By JENNIFER BJORHUS, Star Tribune
Nobody has been fired from ROC Commercial Cleaning in Oakdale -- at least not yet. Since they got word that federal immigration officials are poring over the company's employment records, some janitors have simply quit.
Co-owner Peter Mogren said he has no idea how many of his 129 workers might walk away or be fired. One employee said nearly the entire workforce will go. Mogren is angry and bewildered. "This is new territory for me," he said.
His company is one of at least nine businesses across the Twin Cities undergoing a so-called immigration audit, part of the Obama administration's national crackdown on employers using undocumented workers. At least 2,000 people in the Twin Cities have lost their jobs in the last 18 months as a result of the Immigration and Customs Enforcement (ICE) finding that they couldn't prove their eligibility to work in the United States.
The results of ICE's audits offer a warning to businesses, especially those using low-skill workers:
•The number of audits jumped more than 50 percent last year to about 2,200 from 1,444 in 2009.
•The average fine under Obama ($21,851) has increased about 30 percent compared with the Bush era ($16,666).
•Criminal arrests of employers have jumped 45 percent since 2008. Of the 196 employers arrested last year, 42 have been sent to prison so far, with sentences ranging from time served to 3 1/2 years. Many cases are pending.
Most recently in the Twin Cities, Harvard Maintenance Inc., a New York company with operations in Minnesota, began dismissing its janitors. The company will be forced to dismiss about 240 cleaners, more than half its local workforce, following an I-9 audit of its Twin Cities offices, the union representing the workers said last week. Harvard Maintenance has declined to discuss the matter.
The surge in workplace inspections is a growing source of frustration for employers, said Bill Blazar, senior vice president of the Minnesota Chamber of Commerce. "Either way, it creates heartache for the employees, heartache for the employer, and it doesn't do communities or the economies any good either," Blazar said. "I think this is evidence for further need of comprehensive immigration reform."
A local union is calling the firings an attack on the immigrant community. The Service Employees International Union (SEIU) Local 26 in St. Paul, which represents about 5,000 local janitors and maintenance staff, is holding a vigil Sunday at Incarnation Church in south Minneapolis.

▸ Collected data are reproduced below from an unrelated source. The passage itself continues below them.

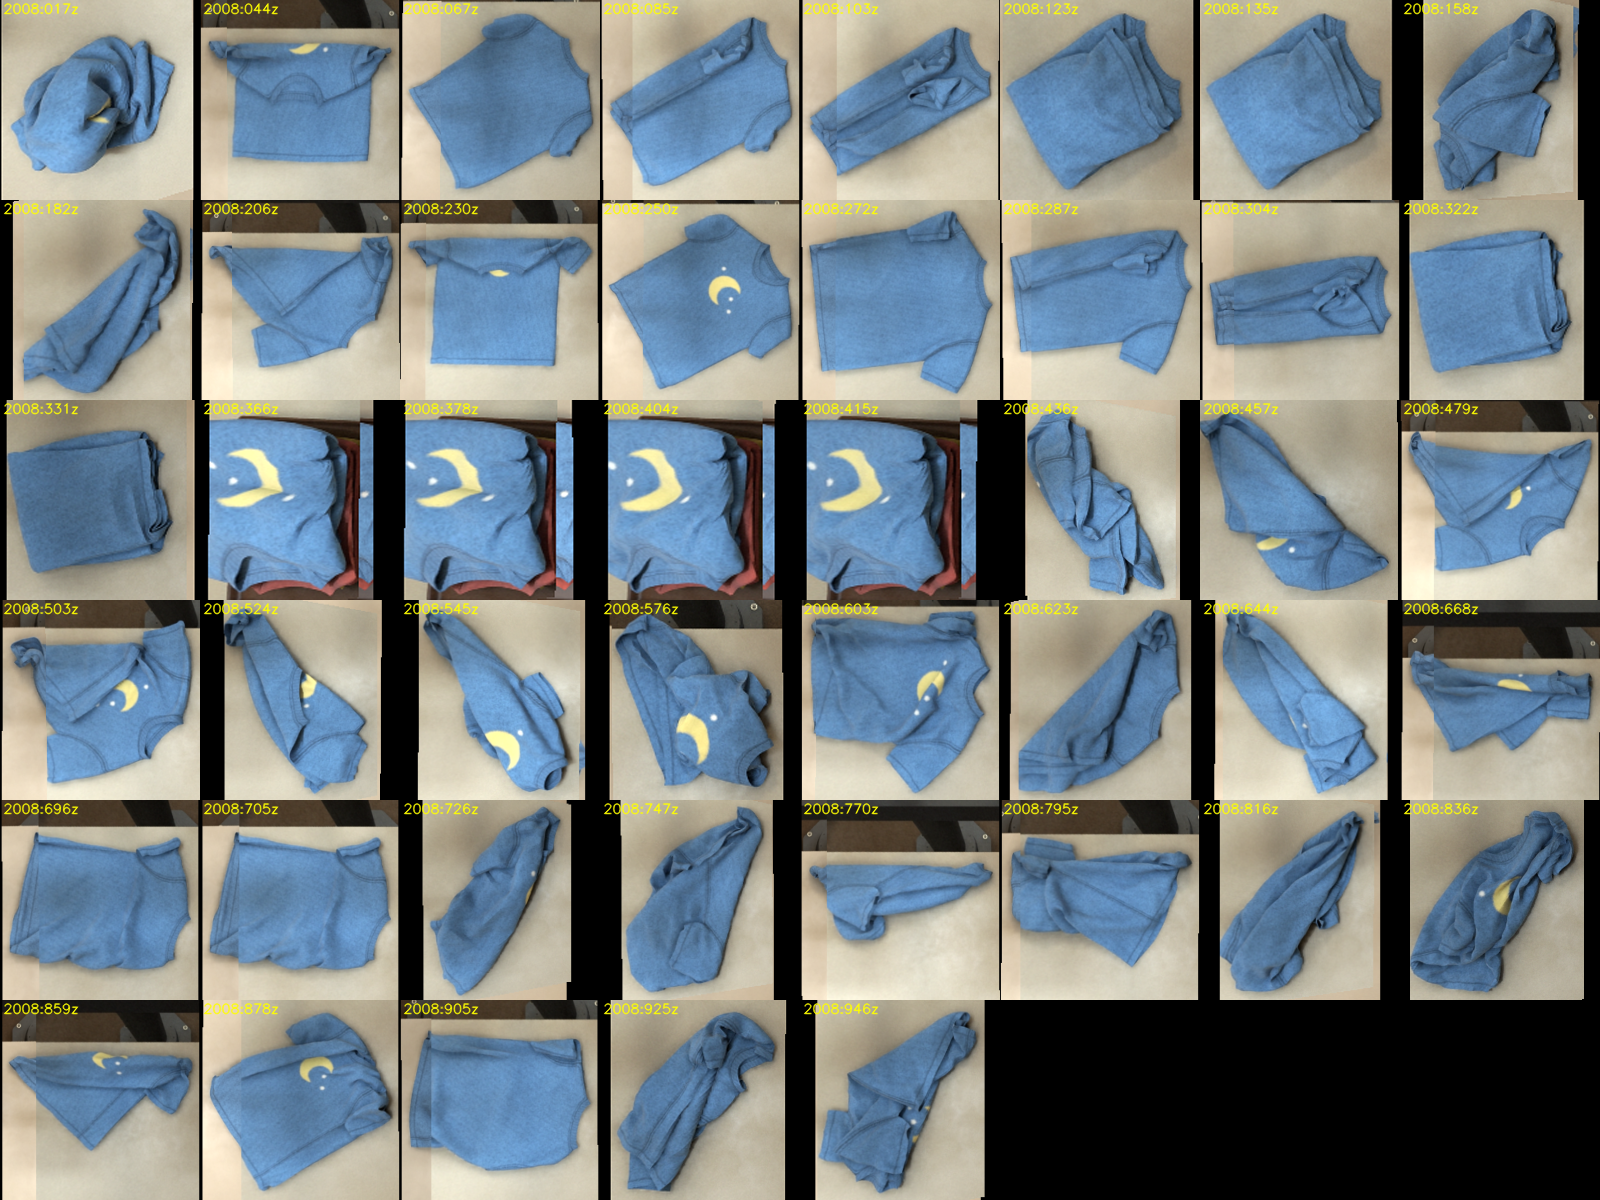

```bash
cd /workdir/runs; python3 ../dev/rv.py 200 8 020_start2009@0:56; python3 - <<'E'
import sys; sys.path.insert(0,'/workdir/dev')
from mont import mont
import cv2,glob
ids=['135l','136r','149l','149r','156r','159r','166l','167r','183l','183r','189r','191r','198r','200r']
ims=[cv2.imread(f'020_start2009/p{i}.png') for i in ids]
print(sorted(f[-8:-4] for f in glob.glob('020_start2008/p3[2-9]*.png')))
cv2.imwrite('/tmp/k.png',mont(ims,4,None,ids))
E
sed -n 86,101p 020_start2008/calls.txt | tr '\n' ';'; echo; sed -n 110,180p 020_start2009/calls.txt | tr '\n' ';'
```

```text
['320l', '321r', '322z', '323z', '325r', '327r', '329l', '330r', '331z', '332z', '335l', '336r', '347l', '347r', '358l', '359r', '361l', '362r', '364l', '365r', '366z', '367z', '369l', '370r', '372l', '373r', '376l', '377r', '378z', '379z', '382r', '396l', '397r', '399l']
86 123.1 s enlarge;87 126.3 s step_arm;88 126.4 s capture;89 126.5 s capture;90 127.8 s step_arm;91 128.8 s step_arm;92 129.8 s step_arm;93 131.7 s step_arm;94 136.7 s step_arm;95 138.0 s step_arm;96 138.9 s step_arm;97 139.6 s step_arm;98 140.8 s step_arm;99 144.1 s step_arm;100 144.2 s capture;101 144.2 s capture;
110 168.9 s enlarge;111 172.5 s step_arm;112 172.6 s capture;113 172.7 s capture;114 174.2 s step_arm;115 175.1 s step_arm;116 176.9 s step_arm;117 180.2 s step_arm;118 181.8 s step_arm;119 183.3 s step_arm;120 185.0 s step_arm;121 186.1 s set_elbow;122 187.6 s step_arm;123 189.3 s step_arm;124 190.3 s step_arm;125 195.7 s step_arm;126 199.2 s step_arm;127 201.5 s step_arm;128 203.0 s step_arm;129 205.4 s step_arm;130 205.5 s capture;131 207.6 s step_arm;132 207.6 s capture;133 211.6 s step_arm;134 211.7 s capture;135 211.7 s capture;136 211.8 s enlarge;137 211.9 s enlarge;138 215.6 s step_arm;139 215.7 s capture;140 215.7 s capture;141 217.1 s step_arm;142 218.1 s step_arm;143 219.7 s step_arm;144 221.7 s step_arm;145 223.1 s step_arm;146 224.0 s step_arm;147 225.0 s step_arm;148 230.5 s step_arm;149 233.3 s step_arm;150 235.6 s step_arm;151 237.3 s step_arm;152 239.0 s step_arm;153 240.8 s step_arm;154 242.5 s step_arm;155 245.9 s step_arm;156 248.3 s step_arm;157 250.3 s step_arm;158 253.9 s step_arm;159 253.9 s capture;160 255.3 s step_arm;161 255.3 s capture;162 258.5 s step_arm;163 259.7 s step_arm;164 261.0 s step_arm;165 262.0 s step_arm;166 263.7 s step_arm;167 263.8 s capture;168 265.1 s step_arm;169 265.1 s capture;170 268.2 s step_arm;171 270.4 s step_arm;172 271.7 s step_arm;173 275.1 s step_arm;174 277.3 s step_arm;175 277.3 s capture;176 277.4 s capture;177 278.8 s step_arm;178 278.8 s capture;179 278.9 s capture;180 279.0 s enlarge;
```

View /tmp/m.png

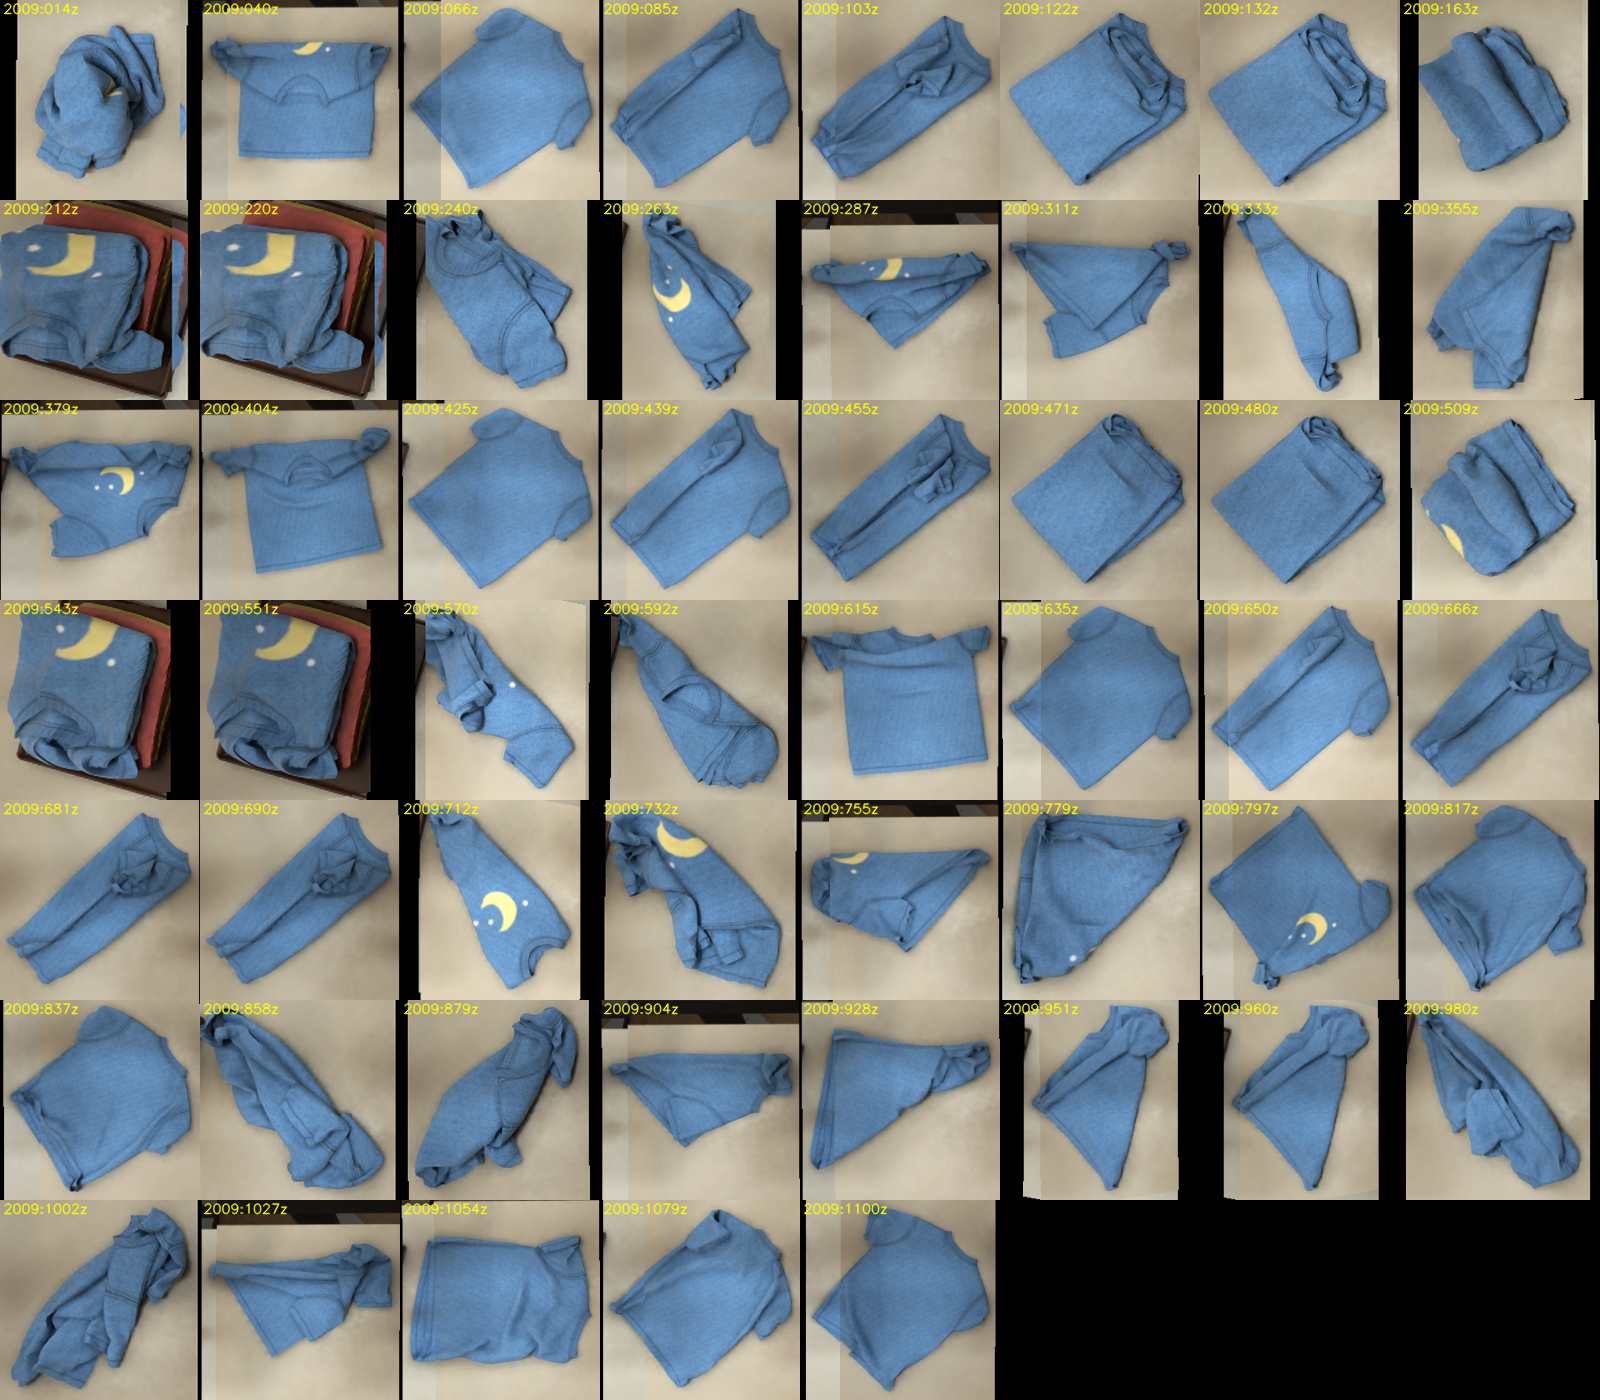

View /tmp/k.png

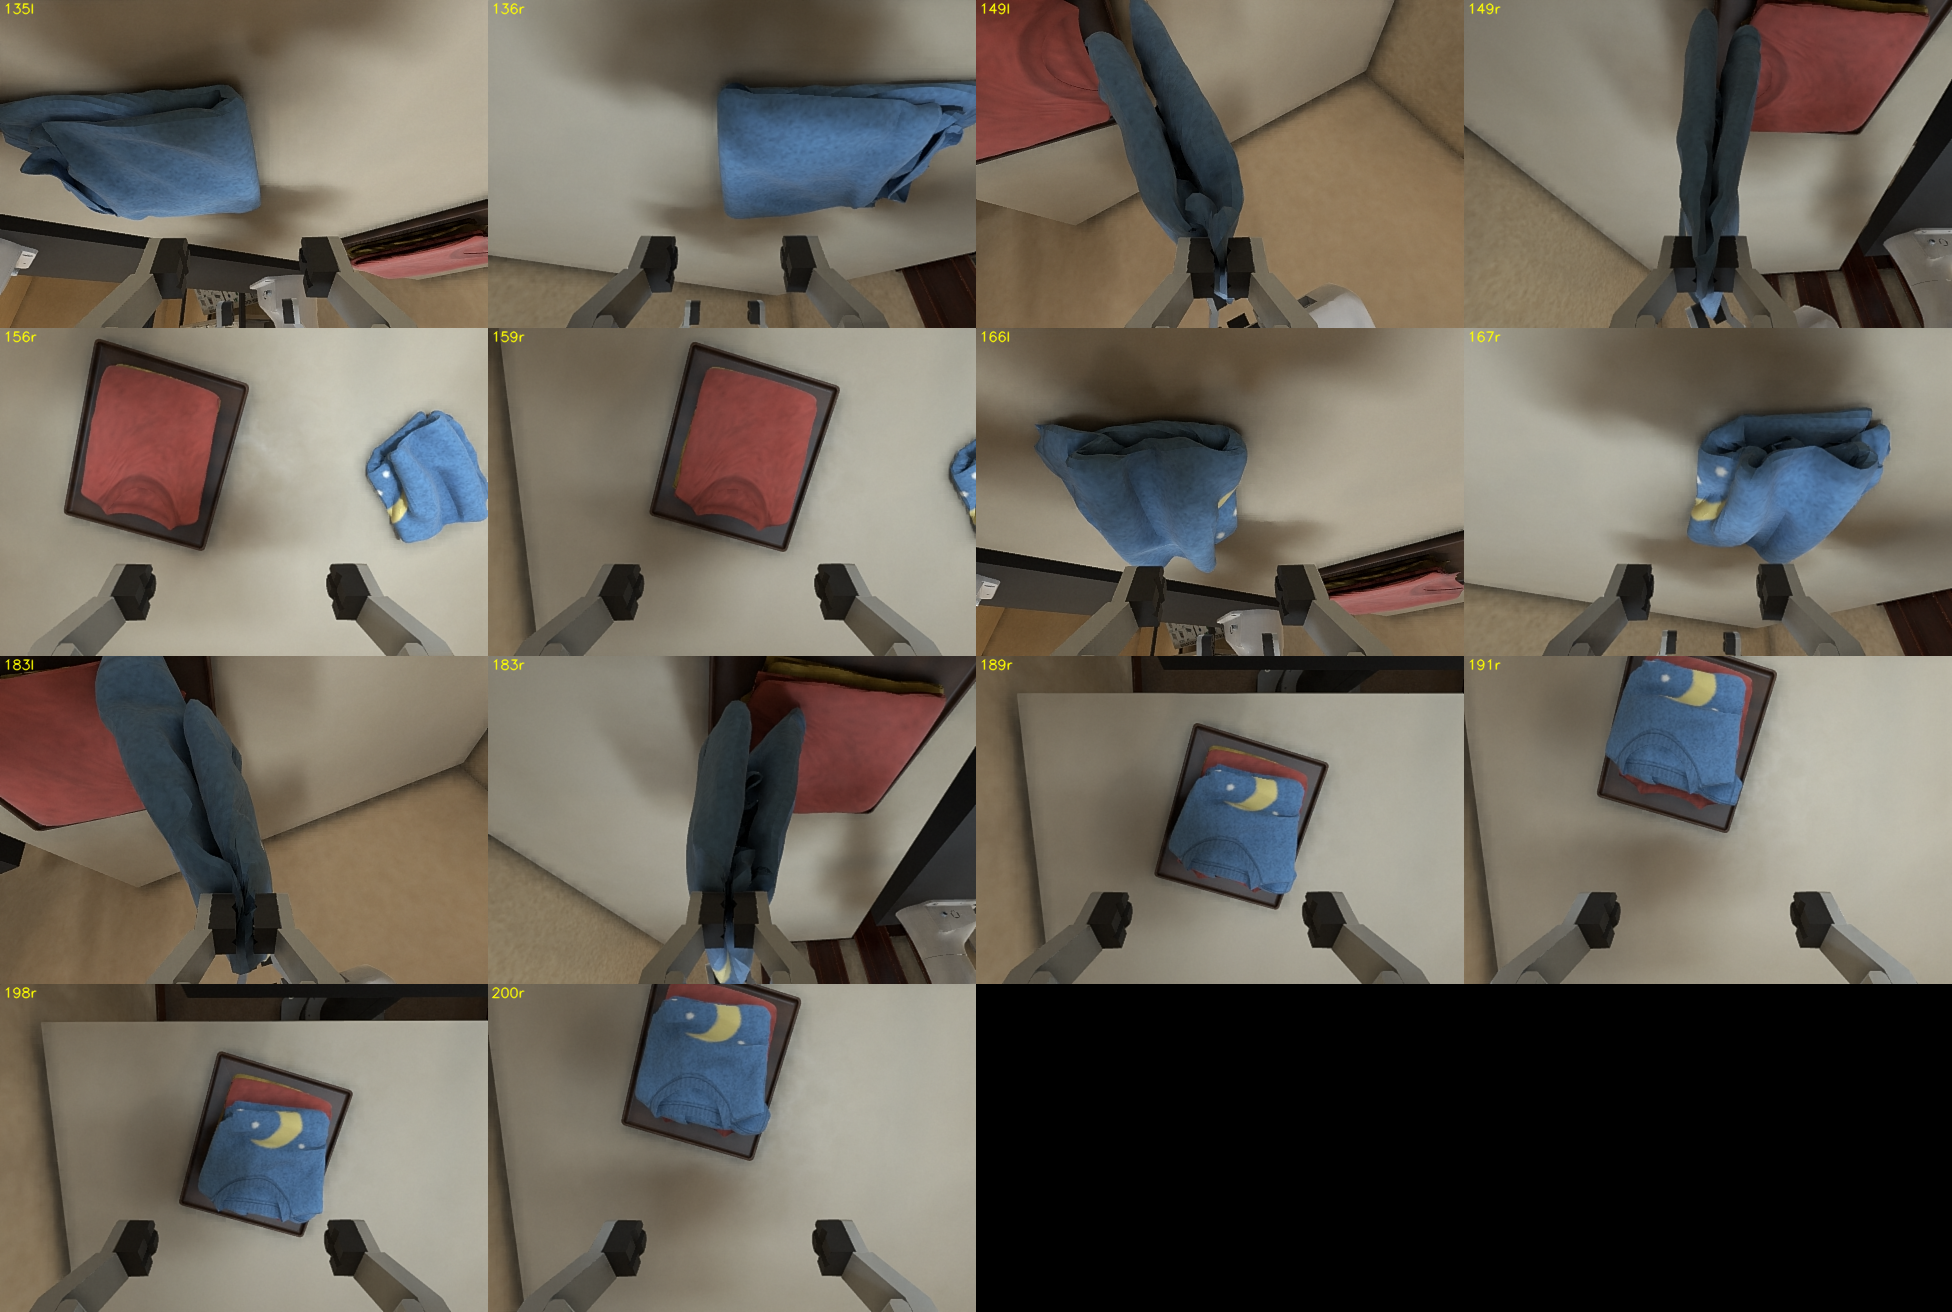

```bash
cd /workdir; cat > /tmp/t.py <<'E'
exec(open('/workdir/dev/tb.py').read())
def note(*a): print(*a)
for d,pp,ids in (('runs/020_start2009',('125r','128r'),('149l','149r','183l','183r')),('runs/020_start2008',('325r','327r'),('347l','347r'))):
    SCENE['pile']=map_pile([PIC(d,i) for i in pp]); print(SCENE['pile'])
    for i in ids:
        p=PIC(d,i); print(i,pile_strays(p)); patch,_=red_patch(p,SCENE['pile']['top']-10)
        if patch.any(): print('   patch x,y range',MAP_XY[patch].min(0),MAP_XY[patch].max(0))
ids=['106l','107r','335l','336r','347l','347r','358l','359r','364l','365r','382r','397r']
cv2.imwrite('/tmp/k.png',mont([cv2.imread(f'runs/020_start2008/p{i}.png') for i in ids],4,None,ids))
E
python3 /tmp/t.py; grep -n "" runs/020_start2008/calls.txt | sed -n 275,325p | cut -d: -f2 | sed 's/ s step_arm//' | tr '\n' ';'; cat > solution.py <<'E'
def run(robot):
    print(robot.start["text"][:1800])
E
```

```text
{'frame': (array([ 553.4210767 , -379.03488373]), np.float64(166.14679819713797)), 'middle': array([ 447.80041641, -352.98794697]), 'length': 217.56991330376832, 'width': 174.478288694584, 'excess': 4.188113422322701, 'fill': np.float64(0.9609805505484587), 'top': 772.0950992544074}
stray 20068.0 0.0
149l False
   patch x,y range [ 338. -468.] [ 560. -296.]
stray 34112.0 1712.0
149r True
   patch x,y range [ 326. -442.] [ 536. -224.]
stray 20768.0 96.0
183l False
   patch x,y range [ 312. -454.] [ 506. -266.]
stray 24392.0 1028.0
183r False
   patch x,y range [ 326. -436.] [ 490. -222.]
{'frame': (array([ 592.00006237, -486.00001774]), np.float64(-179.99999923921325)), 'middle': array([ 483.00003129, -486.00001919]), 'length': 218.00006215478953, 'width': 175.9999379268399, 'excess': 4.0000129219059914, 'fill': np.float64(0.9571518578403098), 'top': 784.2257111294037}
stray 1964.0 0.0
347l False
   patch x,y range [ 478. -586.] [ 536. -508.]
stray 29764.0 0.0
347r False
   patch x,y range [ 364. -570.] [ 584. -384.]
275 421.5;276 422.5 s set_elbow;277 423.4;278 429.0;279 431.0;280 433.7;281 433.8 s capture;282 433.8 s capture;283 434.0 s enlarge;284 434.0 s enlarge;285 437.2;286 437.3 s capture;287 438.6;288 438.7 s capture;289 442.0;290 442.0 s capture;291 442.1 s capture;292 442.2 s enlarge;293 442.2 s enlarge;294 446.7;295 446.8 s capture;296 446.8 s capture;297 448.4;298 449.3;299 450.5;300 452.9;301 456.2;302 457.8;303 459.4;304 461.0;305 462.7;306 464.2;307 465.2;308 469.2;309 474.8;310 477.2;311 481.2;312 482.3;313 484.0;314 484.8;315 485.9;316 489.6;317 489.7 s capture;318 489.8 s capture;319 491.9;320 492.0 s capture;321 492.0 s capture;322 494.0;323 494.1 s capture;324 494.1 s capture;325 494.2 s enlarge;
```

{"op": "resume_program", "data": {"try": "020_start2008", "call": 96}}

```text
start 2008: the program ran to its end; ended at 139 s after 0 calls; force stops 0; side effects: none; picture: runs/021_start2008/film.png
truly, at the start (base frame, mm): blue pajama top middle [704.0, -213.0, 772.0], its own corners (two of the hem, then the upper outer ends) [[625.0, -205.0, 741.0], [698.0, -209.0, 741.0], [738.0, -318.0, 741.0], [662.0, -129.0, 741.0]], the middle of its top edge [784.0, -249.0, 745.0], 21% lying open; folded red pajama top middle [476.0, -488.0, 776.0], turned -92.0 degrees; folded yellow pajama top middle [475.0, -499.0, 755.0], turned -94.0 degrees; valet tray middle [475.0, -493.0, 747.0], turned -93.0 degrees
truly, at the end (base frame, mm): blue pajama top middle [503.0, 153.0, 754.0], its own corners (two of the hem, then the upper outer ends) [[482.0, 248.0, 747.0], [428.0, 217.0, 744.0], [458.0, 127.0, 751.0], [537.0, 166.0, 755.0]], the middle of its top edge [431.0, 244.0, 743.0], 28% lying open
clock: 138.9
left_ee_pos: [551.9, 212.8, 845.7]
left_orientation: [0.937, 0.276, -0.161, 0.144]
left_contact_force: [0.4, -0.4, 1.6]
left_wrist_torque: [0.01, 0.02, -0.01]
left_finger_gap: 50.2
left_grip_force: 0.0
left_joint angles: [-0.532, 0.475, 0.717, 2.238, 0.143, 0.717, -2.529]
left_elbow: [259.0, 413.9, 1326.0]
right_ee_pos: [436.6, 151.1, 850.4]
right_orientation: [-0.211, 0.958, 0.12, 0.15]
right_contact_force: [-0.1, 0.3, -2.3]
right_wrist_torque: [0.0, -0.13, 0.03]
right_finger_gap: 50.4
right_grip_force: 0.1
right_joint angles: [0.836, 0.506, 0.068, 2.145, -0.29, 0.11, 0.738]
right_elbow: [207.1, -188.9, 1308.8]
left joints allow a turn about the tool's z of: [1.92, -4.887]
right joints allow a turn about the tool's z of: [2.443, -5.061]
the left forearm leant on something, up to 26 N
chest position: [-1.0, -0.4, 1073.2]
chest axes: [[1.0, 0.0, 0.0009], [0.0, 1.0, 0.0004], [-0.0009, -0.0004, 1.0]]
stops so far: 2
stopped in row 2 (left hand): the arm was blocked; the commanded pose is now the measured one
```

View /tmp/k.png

At issue are ICE's I-9 audits. The audits are a centerpiece of Obama's new strategy to hold employers accountable, as the administration shifts from arresting undocumented workers in worksite raids to targeting employers and illegal workers through employment records.
Employees fired after such audits typically aren't deported, as they were previously.
So far, the get-tough line hasn't impressed critics. They claim the arrests and fines are too weak given the estimated 8 million undocumented workers nationwide.
In one of the largest Twin Cities firings, about 1,200 janitors were let go from a unit of New York-based ABM Industries Inc. in 2009. ABM, with profits of $64 million, was ultimately fined about $108,000, roughly $90 per fired worker. The SEIU called it "a joke."
More than 300 businesses, large and small, have been audited and fined for violations since 2003, according to enforcement data that ICE gave the Star Tribune. Most of the businesses employ workers for physical work -- landscapers, dairy operations, roofers and restaurants, among others. No employers in Minnesota have ever been arrested for criminal violations, according to ICE, and only four have been fined since 2003, including ABM. Chipotle Mexican Grill, the burrito chain that fired 450 ineligible workers from its Minnesota workforce starting last December, isn't on the list. ICE is still investigating the Denver-based company in Virginia and Washington, D.C.
Koch Foods, one of the country's largest chicken producers with nearly $2 billion in annual sales, received the highest fine. ICE ultimately penalized the Ohio company $536,046 last year, following a 2007 raid that saw the arrests of about 160 undocumented workers.